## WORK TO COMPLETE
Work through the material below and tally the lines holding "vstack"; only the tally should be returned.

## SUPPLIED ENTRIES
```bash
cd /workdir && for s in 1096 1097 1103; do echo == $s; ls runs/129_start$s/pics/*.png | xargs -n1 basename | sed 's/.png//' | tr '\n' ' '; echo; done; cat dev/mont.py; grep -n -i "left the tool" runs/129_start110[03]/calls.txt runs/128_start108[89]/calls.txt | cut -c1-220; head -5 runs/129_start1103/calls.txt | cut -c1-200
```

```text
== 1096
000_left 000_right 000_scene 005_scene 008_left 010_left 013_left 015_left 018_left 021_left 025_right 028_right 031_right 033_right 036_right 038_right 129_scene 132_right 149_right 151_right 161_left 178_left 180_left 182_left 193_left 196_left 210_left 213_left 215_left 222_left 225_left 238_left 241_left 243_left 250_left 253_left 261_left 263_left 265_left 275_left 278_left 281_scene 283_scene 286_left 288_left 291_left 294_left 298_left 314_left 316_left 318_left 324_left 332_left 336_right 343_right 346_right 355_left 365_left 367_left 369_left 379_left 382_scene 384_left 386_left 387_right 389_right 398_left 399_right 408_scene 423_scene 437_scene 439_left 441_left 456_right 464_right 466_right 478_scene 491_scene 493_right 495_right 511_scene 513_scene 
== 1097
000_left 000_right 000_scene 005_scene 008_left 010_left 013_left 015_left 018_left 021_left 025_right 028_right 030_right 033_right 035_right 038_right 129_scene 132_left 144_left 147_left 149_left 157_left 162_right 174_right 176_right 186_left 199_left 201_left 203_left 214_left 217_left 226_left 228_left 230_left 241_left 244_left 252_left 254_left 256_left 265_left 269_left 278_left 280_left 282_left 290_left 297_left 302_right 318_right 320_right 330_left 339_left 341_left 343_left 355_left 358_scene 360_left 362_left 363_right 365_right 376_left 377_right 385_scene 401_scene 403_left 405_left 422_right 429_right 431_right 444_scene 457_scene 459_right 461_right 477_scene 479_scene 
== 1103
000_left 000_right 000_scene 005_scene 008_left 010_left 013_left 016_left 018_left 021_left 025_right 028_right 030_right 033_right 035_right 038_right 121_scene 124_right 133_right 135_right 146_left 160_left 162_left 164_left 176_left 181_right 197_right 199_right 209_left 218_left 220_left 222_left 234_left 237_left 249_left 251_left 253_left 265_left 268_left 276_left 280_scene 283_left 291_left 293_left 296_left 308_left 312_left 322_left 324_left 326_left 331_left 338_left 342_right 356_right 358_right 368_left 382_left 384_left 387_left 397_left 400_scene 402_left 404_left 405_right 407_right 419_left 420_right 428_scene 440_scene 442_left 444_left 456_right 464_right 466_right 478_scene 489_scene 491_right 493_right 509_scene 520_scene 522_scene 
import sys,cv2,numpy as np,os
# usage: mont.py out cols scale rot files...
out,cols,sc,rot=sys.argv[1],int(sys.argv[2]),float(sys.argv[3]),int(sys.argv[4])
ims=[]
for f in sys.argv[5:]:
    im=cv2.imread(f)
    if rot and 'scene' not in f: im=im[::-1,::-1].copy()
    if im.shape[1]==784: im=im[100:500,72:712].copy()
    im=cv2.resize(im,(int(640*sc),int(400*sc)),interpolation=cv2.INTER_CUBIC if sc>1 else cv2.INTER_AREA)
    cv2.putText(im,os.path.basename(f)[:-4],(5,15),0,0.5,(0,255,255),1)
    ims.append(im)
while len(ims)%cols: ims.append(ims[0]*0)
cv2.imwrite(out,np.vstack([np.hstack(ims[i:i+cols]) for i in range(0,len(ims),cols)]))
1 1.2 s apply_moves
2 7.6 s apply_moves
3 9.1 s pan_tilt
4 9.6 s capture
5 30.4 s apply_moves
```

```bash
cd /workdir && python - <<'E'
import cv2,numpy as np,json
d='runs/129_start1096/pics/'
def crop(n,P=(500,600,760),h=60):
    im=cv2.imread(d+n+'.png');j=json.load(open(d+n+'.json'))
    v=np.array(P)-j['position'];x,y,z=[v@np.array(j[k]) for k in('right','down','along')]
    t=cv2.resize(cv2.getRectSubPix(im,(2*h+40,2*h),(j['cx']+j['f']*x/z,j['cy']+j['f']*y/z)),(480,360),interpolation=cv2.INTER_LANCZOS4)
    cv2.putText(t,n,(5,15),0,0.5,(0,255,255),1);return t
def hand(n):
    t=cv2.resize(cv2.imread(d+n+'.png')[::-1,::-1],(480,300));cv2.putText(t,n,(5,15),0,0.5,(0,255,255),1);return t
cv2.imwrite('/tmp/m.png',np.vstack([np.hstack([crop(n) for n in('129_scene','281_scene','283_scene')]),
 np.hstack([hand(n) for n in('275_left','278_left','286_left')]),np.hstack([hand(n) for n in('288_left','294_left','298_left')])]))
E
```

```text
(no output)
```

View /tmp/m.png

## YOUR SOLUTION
2